Umar ibn Al-Khattab in the Pre-Islamic Society
Umar spent half of his life in the pre-Islamic society
‘Jahiliyah’, and grew up like his peers of Quraysh, except that he
has an advantage over them in that he was one of those who had
learned to read, of whom there were very few. He bore
responsibility at an early age, and had a very harsh upbringing
in which he knew no type of luxury or manifestation of wealth.
His father Al-Khattab forced him to tend his camels. His father’s
harsh treatment had a negative effect on Umar which he
remembered all his life. Undoubtedly, this job -tending
livestock- which was the constant work of Umar in Makkah,
before he entered Islam, caused him to acquire good
characteristics, such as forbearance, patience and toughness. But
tending sheep was not the only work that the son of Al-Khattab
did during the pre-Islamic era (Ibraheem, 2005: 226).
From his early youth he also excelled in many kinds of sports,
such as wrestling, riding and horsemanship. He enjoyed and
narrated poetry, and he was interested in the history and affaires
of his people. He was keen to attend the great fairs of the Arabs,
such as Ukaz, Mijannah and Dhu al-Majaz, where he would
make the most of the opportunity to engage in trade and learn
the history of the Arabs, and the battles and contests that had
taken place among the tribes. Besides, he engaged in trade and
profited, which made him one of the rich men of Makkah. He
became acquainted with many people in the countries that he
visited for the purpose of trade. He travelled to Syria in the
summer and Yemen in the winter. Thus, he occupied a
prominent position in Makkan society during the pre-Islamic
era, and played an effective role in shaping events. He was
assisted by the outstanding history of his forefathers. His
grandfather Nufayl ibn Abdul-Uzza was one to whom Quraysh
referred their disputes for judgment, and his ancestor Kaab was
held in high esteem by the Arabs. They had recorded their
history from the year of his death until the event of the Elephant.
Umar inherited this status from his forefathers which brought
him a great deal of knowledge about the life and circumstances
of the Arabs, in addition to his own smartness and intelligence.

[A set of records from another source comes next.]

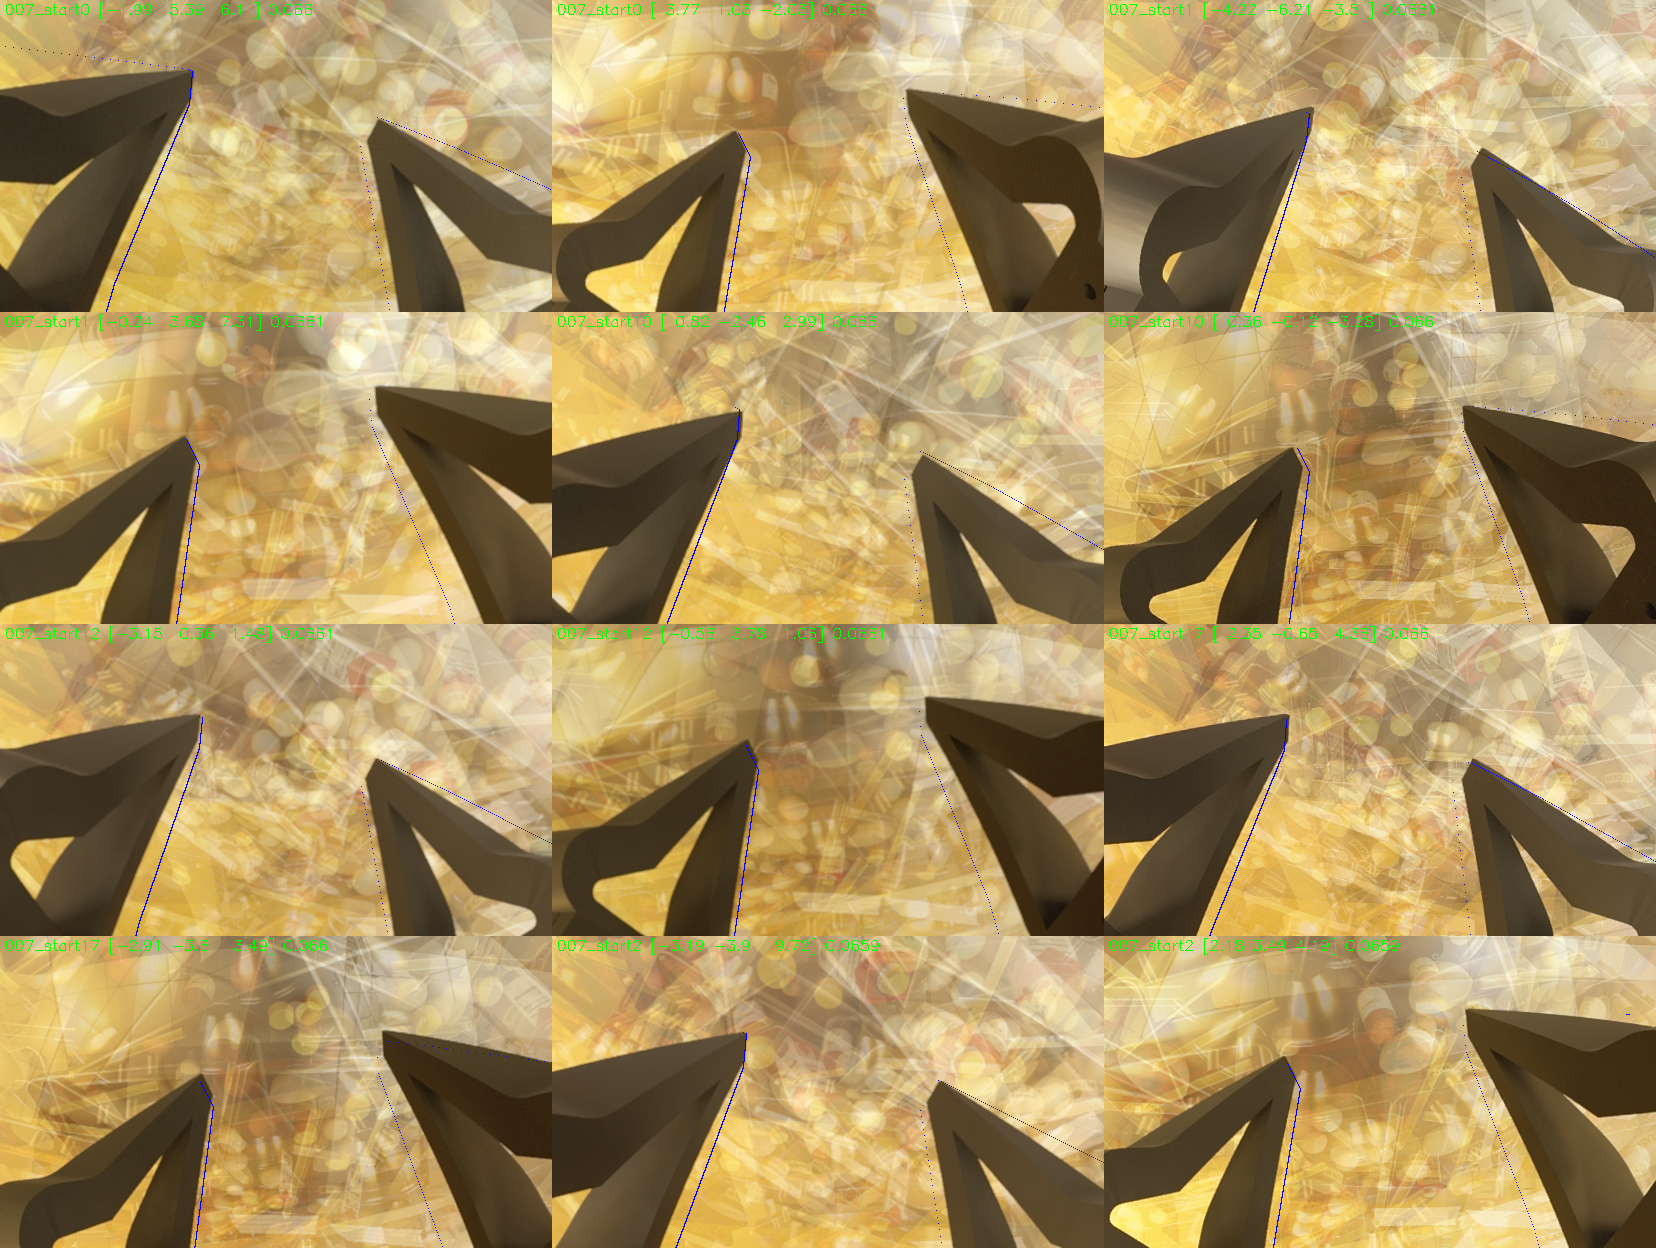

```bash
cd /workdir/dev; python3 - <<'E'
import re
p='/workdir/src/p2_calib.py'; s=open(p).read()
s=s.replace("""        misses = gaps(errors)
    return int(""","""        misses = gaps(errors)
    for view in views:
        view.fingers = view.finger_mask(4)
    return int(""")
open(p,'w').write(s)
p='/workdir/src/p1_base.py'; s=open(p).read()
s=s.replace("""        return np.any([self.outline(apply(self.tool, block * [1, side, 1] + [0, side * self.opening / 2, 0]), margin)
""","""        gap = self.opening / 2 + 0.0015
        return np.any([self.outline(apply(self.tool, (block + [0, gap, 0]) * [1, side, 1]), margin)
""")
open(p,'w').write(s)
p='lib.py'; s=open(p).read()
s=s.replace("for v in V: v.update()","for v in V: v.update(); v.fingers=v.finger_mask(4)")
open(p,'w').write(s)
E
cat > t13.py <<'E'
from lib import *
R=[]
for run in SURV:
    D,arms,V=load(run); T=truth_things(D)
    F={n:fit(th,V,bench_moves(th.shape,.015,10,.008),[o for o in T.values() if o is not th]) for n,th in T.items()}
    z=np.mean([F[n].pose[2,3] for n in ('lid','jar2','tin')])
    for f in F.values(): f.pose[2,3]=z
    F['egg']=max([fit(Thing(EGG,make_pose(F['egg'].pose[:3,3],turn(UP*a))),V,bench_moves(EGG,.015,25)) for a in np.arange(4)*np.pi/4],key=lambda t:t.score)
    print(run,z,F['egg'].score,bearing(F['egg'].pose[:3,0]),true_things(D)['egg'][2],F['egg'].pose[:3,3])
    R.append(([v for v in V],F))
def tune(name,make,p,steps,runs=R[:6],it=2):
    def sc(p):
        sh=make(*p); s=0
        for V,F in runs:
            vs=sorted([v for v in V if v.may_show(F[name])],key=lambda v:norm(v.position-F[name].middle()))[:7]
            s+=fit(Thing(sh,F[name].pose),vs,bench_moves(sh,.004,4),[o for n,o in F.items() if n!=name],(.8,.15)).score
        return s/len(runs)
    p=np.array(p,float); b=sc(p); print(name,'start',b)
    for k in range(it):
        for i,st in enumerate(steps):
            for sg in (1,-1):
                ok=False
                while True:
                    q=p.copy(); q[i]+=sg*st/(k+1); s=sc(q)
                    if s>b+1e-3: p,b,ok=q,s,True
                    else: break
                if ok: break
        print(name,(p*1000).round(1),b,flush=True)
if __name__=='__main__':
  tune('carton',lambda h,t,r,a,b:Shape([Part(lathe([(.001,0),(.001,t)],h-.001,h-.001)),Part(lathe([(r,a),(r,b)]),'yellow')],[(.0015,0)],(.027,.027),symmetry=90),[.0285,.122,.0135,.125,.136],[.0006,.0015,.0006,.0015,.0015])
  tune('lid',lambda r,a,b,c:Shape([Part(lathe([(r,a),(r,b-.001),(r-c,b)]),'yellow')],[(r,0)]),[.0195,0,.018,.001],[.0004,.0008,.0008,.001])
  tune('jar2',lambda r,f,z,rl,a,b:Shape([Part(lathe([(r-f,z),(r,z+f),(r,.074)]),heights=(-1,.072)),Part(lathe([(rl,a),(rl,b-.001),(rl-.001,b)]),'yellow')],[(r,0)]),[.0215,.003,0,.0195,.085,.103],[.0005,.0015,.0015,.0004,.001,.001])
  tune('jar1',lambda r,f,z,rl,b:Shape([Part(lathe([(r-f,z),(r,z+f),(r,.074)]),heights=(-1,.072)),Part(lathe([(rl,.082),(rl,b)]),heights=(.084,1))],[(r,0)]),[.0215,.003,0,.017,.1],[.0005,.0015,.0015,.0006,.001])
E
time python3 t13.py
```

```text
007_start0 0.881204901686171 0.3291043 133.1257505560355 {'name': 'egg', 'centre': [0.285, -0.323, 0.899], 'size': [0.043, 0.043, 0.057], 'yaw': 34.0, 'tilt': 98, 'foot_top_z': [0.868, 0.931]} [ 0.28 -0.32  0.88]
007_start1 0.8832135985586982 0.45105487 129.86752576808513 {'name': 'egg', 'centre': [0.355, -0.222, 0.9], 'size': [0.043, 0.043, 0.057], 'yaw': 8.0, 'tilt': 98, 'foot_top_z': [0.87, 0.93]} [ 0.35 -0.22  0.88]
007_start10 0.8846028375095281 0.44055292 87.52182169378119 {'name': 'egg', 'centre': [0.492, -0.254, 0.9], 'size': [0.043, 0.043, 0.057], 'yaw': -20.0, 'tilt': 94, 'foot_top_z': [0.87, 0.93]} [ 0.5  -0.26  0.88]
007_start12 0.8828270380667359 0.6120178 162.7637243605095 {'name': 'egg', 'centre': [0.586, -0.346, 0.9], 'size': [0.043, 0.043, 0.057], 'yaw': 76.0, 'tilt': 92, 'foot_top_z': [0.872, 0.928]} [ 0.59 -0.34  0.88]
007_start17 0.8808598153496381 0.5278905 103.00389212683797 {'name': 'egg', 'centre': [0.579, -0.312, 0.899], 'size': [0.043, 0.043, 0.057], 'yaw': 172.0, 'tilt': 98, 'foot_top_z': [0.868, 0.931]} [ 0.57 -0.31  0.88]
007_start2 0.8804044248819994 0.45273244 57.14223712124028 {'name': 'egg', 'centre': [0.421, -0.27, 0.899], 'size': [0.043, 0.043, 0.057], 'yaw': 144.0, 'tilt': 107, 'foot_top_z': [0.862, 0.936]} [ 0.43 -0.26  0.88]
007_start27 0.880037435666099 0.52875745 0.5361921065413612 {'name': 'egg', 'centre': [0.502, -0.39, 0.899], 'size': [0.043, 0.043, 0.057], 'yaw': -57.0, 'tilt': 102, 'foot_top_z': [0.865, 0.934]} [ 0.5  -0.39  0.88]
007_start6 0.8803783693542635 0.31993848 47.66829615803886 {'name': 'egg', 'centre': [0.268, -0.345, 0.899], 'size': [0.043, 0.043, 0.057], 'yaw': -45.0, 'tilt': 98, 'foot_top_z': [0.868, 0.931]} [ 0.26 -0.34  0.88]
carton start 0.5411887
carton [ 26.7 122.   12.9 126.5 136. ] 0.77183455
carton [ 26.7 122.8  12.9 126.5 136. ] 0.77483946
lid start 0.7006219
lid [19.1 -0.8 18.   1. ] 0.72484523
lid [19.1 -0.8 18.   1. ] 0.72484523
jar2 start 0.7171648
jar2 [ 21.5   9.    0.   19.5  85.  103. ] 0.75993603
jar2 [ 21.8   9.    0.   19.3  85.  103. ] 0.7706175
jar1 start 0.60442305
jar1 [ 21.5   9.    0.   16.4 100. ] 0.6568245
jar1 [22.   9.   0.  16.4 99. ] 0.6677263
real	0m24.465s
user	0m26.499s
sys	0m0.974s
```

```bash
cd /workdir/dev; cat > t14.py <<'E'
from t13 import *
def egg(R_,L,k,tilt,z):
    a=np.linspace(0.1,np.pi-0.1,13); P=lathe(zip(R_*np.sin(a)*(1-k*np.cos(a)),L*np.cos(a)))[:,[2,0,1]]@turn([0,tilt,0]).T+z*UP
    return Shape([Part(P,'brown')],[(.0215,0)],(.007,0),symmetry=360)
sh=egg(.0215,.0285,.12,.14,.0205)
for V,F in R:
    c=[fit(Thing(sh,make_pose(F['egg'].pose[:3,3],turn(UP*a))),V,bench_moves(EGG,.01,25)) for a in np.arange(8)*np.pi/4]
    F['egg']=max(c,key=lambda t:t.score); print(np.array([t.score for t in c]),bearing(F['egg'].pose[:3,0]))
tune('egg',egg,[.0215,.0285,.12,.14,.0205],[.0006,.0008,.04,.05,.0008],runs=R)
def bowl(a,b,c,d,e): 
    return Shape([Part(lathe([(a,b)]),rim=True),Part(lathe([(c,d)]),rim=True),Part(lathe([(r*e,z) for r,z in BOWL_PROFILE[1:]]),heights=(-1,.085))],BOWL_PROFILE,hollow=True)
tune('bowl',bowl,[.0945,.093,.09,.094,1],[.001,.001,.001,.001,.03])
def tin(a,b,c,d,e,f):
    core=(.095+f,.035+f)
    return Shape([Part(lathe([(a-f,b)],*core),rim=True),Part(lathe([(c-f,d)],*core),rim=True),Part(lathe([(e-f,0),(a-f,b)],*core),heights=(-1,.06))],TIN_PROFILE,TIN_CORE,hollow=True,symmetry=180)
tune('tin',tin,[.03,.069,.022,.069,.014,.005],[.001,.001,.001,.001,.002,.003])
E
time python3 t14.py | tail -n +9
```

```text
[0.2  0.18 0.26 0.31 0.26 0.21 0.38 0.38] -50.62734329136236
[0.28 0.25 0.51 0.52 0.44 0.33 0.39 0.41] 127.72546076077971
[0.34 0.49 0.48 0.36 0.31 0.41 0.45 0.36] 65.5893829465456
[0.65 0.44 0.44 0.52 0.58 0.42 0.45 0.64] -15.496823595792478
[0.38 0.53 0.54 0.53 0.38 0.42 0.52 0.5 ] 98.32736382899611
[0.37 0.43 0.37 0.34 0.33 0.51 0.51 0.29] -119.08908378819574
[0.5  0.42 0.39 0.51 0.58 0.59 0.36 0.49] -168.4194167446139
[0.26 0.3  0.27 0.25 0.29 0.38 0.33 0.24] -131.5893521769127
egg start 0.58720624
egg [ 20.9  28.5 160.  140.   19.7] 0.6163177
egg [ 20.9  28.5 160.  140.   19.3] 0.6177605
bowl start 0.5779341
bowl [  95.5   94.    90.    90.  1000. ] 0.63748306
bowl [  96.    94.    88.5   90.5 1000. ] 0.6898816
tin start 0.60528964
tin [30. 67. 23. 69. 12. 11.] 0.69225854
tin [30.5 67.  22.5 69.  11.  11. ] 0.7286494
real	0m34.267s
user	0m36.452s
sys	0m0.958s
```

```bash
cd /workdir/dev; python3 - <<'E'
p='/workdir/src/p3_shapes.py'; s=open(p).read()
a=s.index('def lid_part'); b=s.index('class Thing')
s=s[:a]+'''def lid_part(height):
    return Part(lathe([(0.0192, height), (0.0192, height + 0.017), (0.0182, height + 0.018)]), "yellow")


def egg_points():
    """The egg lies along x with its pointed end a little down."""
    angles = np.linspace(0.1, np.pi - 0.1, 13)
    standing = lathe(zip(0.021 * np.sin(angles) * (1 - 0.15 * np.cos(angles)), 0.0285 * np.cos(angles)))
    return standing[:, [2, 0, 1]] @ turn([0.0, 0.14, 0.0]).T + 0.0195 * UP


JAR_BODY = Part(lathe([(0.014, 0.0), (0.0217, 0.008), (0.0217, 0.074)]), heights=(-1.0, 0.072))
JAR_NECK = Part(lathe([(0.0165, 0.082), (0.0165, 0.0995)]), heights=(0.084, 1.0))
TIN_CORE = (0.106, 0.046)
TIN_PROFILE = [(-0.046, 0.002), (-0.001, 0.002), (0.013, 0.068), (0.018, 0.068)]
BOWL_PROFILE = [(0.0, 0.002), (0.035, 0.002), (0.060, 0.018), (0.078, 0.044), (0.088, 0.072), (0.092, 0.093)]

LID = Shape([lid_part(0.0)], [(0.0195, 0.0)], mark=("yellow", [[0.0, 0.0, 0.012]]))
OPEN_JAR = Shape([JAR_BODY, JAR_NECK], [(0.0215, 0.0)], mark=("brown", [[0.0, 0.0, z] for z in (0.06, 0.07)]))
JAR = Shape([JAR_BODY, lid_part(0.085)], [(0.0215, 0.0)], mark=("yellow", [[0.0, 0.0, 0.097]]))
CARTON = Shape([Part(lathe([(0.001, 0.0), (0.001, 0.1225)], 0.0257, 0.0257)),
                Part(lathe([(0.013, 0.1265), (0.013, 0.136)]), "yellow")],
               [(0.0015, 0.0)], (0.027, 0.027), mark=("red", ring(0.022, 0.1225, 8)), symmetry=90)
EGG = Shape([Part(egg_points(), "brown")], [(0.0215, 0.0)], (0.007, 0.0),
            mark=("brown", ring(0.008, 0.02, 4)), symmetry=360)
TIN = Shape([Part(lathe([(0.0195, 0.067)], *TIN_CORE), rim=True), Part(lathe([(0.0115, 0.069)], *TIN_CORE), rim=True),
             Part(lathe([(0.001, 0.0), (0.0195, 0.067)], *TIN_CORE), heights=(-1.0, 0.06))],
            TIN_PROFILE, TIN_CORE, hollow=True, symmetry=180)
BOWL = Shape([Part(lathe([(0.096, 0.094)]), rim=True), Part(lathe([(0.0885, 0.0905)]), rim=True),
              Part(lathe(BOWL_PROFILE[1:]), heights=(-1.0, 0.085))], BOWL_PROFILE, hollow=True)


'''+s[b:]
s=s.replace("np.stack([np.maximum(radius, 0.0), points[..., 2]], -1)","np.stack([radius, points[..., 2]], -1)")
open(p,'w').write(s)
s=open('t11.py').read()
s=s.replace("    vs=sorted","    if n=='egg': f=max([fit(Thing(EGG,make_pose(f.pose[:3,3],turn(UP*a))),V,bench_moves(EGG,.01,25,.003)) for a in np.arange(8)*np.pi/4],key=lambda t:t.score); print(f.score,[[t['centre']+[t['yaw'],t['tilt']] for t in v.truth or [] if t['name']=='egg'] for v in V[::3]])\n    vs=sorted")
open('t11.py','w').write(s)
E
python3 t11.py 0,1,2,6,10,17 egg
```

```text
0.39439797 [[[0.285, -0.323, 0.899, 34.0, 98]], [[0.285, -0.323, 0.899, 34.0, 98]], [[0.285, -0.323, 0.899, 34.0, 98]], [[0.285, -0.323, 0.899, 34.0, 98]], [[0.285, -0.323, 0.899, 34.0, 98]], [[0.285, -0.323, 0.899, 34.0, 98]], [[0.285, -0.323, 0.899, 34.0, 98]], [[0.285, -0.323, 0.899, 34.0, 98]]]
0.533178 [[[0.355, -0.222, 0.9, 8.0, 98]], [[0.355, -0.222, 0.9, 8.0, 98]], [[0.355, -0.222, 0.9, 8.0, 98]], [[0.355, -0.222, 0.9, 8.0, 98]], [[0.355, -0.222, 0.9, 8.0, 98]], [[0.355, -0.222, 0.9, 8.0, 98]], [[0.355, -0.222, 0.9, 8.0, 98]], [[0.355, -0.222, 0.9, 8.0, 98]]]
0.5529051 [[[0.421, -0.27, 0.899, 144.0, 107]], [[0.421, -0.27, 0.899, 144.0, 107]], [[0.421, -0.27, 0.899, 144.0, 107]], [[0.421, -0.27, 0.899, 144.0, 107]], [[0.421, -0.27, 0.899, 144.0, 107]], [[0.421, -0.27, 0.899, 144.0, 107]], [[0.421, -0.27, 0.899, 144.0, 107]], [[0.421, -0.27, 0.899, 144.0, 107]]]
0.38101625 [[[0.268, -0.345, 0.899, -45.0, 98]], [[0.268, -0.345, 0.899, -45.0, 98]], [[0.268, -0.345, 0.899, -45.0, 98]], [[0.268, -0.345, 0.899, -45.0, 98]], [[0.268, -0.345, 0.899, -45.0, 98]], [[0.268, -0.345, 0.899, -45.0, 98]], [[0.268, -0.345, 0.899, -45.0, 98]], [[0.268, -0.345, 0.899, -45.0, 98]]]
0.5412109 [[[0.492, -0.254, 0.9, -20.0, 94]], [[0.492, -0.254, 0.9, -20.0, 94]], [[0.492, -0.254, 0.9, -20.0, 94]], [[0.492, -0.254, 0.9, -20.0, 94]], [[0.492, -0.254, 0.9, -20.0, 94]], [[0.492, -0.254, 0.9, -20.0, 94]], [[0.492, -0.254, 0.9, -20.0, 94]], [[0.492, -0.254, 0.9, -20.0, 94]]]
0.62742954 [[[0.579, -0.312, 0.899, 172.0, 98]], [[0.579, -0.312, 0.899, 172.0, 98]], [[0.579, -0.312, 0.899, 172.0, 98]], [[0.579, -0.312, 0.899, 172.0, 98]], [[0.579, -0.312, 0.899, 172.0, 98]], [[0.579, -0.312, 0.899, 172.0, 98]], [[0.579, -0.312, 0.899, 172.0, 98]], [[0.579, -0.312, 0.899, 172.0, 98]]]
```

So they would come to him to resolve their disputes (Al-Ani &
Zaien, 1989: 16).
Umar (may Allah be pleased with him) was wise, eloquent,
well spoken, strong, tolerant, noble, persuasive and clear of
speech, which made him qualified to be an ambassador for
Quraysh, to speak up for them before the other tribes. Ibn al-
Jawzi said: the role of ambassador fell to Umar ibn Al-Khattab. If
there was a war between Quraysh and another tribe, they would
send him as an ambassador, and if another tribe was boasting
against them, they would send him to respond in kind, and they
were pleased with him (Ibn Al-Jawzi, 2001: 11).
Umar lived during the pre-Islamic era and knew it inside out.
He knew its true nature, its customs and traditions, and he
defended it with all the power he possessed. Therefore, when he
entered Islam he understood its beauty and true nature, and he
recognized the great difference between guidance and
misguidance, disbelief and faith, truth and falsehood, and he
spoke his famous words: “The bonds of Islam will be undone
one by one when there will be a generation brought up in Islam
who do not know what ignorance is” (Aashour, 1998: 144).
Converting to Islam
The first ray of the light of faith that touched his heart came
on when he saw the women of Quraysh leaving their homeland
and travelling to a distant land because of the persecution that
they were facing from Umar and other unbelievers. His
conscious was moved, and he felt remorse and pity for them,
and he spoke kind words to them which they had never
expected to hear from his person beforehand (Tantawi,
Umm Abdullah bint Hantamh said: when we were migrating to
Abyssinia, Umar, who used to persecute us mercilessly, came
and stood over and said to me: are you leaving? I said: Yes, for
you have persecuted us and oppressed us, and by Allah we are
going out in the land of Allah until Allah grants us a way out.
Then Umar said: may Allah be with you. And I saw kindness that
I had never seen before.
Umar was moved by this woman’s attitude and he felt
distressed. How much suffering the followers of this new religion
were putting up with, but despite that they were standing firm.
What was the secret beyond this extraordinary strength? He felt
sad and his heart was filled with pain (Al-Sharqawi, 1988: 9).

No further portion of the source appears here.